Metodije Spasovski

Personal information
- Date of birth: 4 February 1946 (age 79)
- Place of birth: Skopje, Macedonia
- Position(s): Winger

Senior career*
- Years: Team / Apps / (Gls)
- 1963–1974: Vardar / 314 / (64)
- 1974–1977: 1. FC Saarbrücken / 60 / (4)
- 1977–1978: Vardar / 25 / (7)
- Total:  / 399 / (75)

International career
- 1968–1969: Yugoslavia / 3 / (3)

Managerial career
- 1988–1989: Vardar
- 1997: Vardar

= Metodije Spasovski =

Macedonian footballer (born 1946)

Metodije Spasovski (born 4 February 1946) is a Macedonian former footballer who played as a winger.
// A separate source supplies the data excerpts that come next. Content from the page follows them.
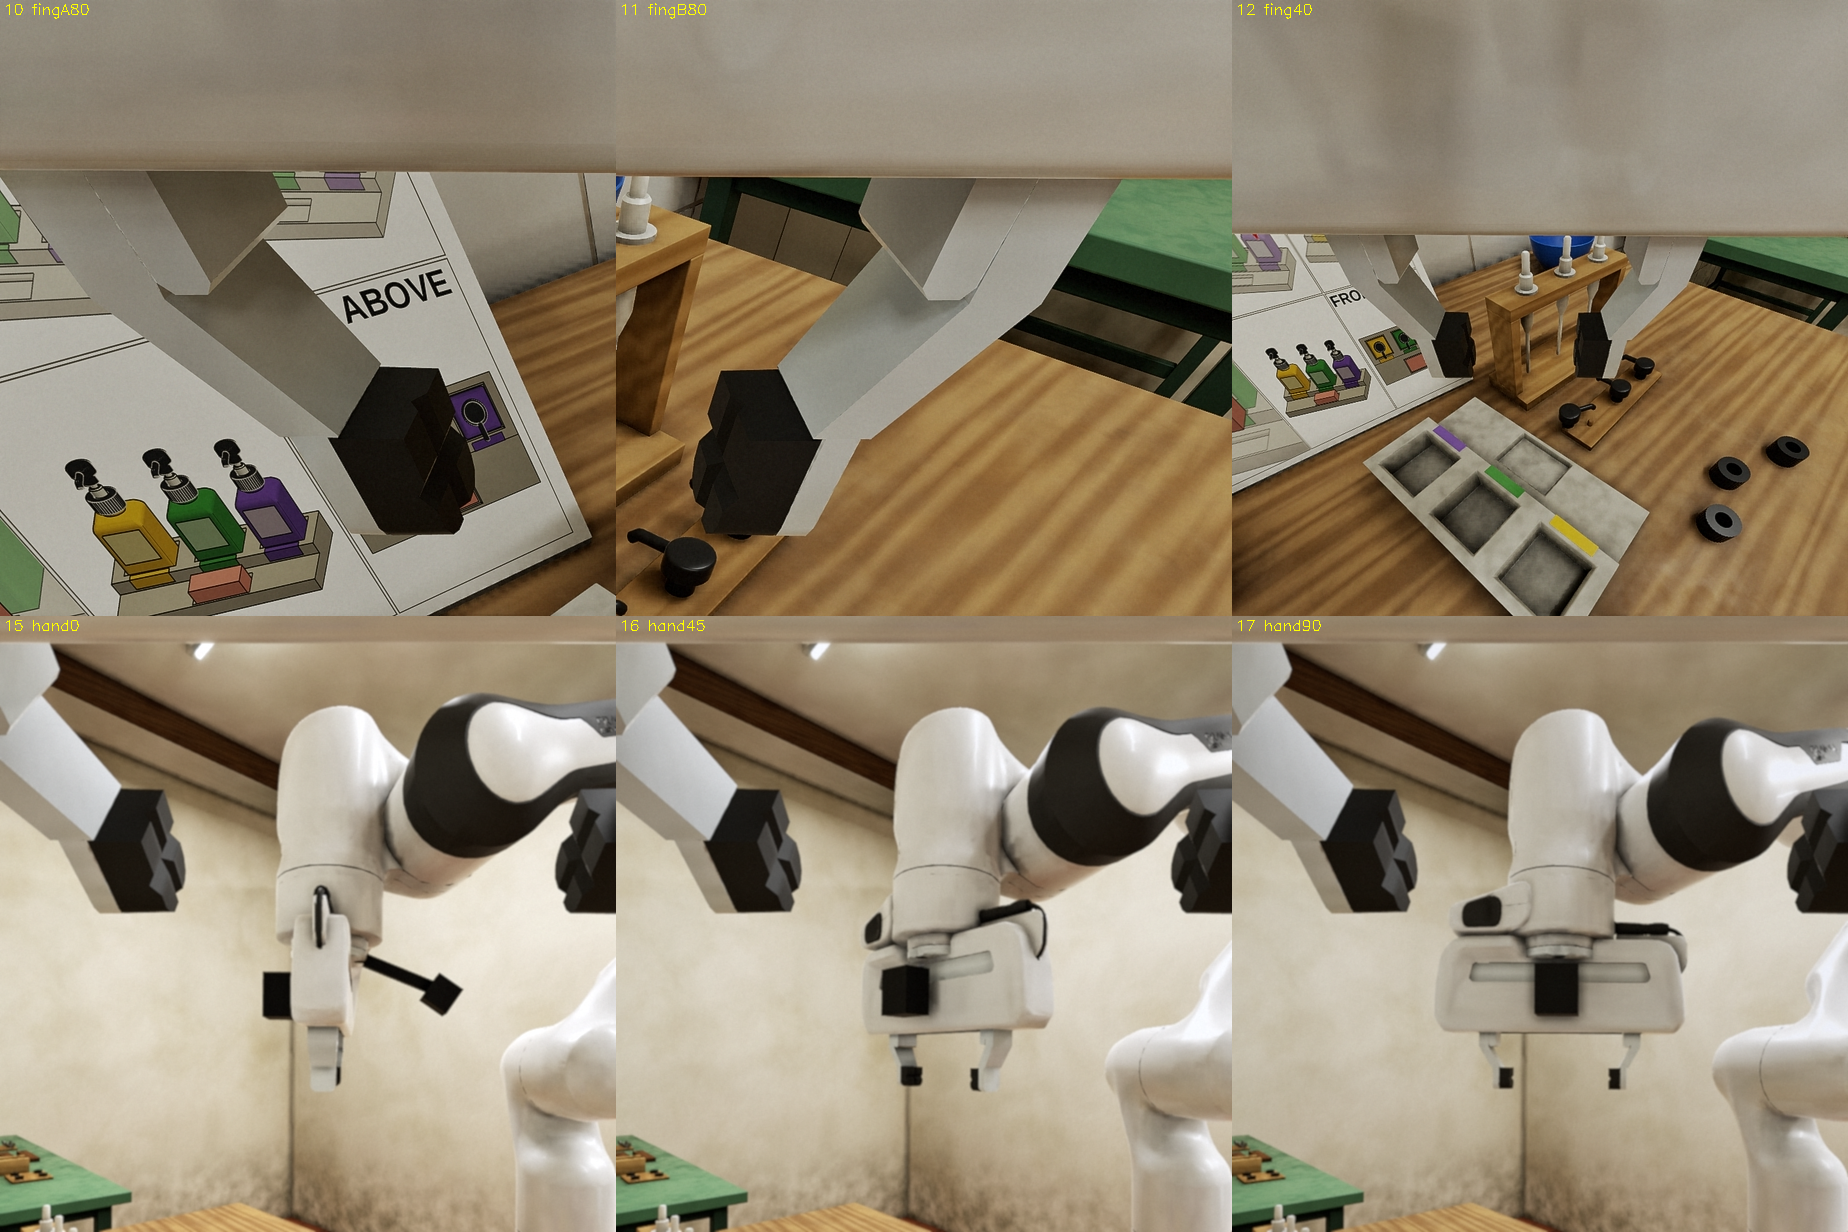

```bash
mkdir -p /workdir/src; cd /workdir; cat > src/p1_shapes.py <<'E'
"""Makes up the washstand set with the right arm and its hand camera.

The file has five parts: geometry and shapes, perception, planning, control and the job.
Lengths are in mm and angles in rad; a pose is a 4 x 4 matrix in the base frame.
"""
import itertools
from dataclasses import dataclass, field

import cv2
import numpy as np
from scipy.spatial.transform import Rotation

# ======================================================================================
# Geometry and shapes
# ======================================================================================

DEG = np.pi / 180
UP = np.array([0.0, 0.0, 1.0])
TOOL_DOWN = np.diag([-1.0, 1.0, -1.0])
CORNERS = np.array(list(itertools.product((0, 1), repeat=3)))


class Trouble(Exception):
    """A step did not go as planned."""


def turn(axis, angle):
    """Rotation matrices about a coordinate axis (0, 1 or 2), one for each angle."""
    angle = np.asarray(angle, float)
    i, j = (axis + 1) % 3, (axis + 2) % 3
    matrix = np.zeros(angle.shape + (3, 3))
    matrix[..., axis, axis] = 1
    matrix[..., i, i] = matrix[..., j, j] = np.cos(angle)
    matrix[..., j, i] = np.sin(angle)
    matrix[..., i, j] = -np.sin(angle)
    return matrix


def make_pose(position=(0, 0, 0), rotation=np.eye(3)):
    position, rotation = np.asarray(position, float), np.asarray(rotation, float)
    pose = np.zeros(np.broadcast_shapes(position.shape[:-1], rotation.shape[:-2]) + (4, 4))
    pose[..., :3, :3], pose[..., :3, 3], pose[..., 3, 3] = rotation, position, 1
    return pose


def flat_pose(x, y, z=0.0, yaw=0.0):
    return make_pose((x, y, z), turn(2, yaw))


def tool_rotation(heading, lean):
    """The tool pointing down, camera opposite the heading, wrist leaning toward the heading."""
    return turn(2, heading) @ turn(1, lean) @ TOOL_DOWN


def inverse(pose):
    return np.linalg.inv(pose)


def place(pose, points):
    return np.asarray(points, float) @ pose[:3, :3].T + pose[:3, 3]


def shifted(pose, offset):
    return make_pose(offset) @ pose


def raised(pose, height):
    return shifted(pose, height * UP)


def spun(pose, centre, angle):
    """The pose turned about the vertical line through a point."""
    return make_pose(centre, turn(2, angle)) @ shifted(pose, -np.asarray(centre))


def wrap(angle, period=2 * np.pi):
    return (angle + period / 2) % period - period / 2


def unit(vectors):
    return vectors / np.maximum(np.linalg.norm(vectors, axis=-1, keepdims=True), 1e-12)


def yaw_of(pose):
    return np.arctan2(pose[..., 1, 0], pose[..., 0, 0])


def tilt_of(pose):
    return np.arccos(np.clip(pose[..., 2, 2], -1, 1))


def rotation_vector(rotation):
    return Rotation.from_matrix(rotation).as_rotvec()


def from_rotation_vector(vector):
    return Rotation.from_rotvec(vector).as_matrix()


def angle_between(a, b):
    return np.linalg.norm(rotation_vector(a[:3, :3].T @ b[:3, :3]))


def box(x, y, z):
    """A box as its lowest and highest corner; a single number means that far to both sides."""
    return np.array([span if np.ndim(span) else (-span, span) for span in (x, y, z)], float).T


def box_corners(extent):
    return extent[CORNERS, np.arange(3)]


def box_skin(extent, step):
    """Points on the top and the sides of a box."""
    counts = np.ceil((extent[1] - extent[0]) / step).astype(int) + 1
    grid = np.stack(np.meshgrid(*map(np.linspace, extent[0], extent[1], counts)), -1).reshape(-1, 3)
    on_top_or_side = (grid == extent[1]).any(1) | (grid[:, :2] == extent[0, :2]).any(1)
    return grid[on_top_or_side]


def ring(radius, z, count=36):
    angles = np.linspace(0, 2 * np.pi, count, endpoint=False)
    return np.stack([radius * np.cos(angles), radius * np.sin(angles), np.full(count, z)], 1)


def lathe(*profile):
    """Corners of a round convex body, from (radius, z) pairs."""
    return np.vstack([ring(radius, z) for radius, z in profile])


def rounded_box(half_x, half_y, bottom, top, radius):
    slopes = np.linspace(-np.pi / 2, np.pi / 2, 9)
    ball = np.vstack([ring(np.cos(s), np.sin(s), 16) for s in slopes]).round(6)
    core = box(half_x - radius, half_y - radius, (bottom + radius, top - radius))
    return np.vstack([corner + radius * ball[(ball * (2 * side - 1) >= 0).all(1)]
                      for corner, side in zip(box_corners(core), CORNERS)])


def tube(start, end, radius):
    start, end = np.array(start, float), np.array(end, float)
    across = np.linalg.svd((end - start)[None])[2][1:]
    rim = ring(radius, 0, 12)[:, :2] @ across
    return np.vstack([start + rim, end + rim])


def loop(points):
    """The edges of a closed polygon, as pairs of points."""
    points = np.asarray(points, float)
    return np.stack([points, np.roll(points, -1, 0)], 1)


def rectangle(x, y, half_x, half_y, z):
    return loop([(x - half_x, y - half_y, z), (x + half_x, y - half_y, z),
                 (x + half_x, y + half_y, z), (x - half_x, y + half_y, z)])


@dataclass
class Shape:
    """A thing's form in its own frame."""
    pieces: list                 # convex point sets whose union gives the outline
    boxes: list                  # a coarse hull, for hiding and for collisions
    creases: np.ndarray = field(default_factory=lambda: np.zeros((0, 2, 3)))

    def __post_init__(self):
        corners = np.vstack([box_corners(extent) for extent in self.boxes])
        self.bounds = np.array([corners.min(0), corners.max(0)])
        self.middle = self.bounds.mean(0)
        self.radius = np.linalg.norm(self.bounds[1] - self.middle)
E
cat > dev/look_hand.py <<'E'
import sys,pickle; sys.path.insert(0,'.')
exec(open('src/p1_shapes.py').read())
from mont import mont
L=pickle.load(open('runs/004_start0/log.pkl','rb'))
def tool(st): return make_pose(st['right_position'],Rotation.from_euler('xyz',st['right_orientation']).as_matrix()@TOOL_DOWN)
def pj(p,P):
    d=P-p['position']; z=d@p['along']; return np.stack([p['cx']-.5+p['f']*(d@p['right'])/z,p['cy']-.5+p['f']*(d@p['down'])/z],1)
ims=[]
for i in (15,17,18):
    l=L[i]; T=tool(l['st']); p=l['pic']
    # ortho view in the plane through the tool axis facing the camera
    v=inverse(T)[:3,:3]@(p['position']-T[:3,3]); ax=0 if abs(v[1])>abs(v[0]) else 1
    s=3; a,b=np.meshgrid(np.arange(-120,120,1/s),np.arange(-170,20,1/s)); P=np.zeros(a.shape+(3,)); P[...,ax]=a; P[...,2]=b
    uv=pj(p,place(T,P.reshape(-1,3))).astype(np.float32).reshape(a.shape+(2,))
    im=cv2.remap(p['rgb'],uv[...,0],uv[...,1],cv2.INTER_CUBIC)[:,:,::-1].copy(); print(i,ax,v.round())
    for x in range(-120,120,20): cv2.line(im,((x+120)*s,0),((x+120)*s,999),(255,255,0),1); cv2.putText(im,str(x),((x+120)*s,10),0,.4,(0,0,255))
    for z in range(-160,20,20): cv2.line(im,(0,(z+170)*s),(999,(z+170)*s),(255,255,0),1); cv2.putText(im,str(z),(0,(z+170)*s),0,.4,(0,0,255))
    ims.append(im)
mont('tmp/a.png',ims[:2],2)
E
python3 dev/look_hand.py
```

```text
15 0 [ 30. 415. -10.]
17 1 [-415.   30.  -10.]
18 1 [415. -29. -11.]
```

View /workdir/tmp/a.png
He capped three times for the Yugoslavia national team.

==Club career==
Spasovski played a total of 647 games in all competitions for hometown club Vardar, scoring 212 goals and ranking him second on both the club's record appearances and scorers lists.
==International career==
Spasovski made his senior debut for Yugoslavia in a December 1968 friendly match against Brazil in which he immediately scored a goal and has earned a total of three caps, scoring three goals. His final international was an October 1969 FIFA World Cup qualification match against Belgium.